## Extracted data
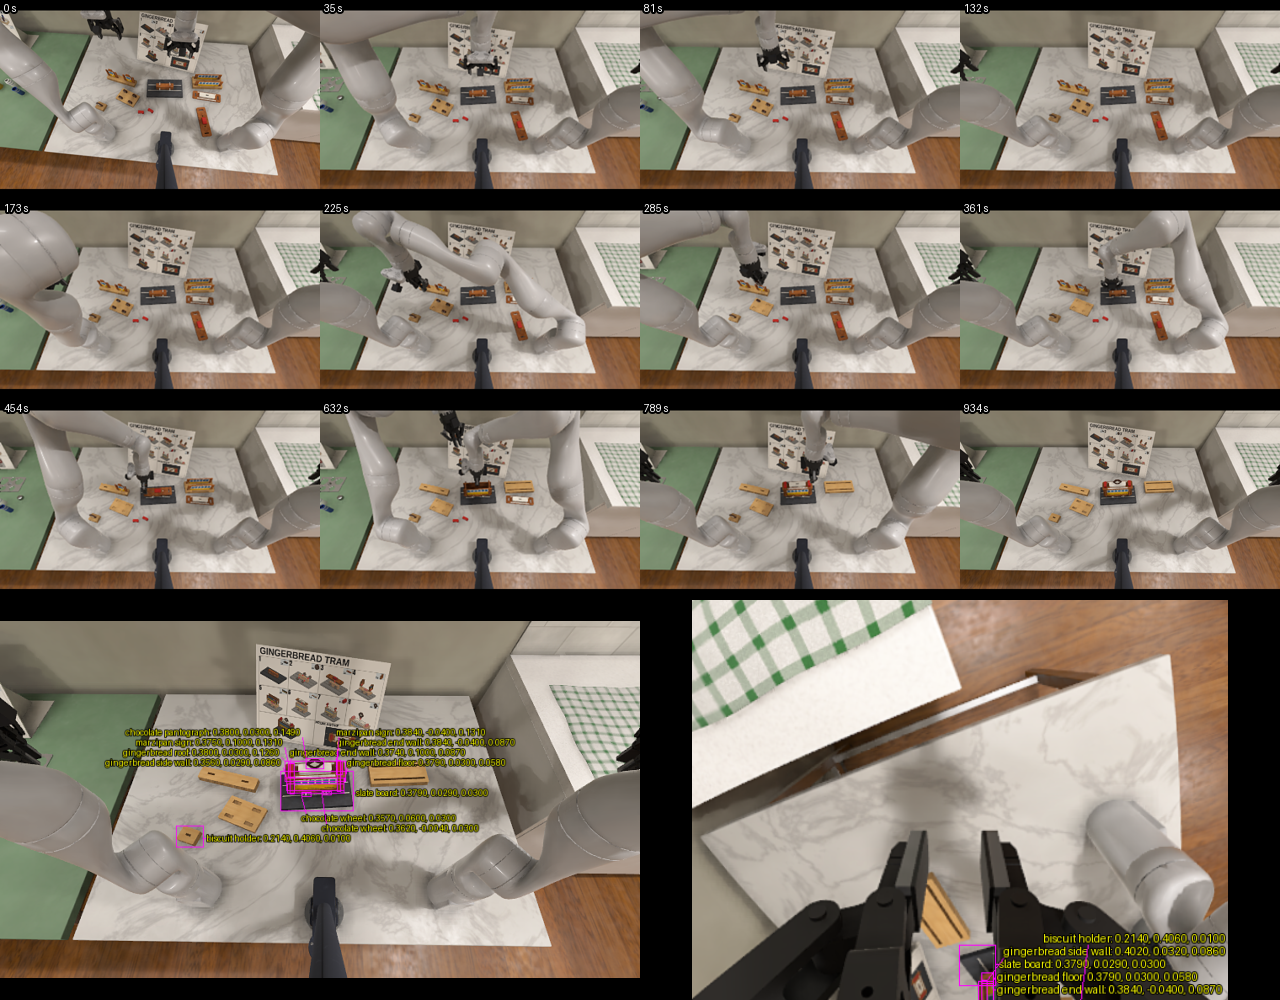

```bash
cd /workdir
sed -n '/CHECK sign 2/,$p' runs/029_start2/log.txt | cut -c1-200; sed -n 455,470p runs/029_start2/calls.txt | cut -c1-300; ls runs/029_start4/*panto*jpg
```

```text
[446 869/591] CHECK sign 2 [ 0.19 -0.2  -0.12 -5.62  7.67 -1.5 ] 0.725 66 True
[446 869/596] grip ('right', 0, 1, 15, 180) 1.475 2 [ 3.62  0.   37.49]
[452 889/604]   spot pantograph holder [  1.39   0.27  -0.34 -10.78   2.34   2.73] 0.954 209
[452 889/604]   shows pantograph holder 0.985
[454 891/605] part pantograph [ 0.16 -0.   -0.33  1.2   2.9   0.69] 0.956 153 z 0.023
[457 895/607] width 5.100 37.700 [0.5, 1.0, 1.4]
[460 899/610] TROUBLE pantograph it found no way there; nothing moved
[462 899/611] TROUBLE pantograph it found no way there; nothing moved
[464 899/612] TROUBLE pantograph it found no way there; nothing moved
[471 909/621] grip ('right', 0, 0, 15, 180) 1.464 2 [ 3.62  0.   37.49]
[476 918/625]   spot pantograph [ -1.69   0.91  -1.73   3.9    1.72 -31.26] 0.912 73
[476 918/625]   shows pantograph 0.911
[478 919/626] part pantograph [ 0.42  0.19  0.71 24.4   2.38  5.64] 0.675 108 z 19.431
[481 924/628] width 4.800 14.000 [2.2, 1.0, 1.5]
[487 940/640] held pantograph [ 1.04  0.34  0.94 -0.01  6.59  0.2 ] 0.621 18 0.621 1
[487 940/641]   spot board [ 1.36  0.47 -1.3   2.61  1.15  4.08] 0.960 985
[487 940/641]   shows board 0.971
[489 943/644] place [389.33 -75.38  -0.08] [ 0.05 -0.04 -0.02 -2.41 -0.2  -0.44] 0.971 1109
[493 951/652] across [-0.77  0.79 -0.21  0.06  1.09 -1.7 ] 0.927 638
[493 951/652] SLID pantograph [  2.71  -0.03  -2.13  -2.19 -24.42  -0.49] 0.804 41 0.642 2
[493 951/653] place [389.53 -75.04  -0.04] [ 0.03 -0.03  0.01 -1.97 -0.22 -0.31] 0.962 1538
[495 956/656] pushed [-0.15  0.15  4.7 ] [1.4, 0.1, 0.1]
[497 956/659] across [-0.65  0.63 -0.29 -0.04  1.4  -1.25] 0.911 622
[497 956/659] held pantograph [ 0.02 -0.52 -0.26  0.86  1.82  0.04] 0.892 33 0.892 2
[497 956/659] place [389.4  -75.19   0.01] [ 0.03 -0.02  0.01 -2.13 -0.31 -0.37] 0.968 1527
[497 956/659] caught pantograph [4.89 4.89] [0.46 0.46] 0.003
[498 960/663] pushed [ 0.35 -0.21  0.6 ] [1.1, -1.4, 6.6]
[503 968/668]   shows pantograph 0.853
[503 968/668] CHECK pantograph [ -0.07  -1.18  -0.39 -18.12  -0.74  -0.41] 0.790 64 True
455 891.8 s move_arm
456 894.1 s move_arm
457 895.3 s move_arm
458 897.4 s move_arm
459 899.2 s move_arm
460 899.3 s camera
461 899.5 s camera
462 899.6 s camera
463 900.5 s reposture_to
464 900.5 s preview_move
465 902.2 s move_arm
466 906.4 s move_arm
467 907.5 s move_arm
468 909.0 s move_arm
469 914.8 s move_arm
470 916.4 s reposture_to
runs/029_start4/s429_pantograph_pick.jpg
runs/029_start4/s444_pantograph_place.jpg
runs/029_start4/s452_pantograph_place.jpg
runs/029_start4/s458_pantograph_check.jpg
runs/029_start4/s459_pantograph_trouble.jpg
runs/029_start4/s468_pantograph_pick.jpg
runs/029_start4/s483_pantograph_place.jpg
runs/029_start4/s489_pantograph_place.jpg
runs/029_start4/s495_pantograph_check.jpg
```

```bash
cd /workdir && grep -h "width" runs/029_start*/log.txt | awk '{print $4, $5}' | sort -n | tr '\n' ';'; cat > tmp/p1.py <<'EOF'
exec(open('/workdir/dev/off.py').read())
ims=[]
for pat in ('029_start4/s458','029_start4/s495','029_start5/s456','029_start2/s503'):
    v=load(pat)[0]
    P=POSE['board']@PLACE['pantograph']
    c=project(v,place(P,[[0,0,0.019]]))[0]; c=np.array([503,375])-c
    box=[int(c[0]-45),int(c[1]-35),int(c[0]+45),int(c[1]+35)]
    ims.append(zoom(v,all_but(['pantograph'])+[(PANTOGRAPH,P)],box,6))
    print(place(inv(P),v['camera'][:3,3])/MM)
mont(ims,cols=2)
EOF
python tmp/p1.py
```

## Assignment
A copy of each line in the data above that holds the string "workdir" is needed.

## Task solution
cd /workdir
cd /workdir && grep -h "width" runs/029_start*/log.txt | awk '{print $4, $5}' | sort -n | tr '\n' ';'; cat > tmp/p1.py <<'EOF'
exec(open('/workdir/dev/off.py').read())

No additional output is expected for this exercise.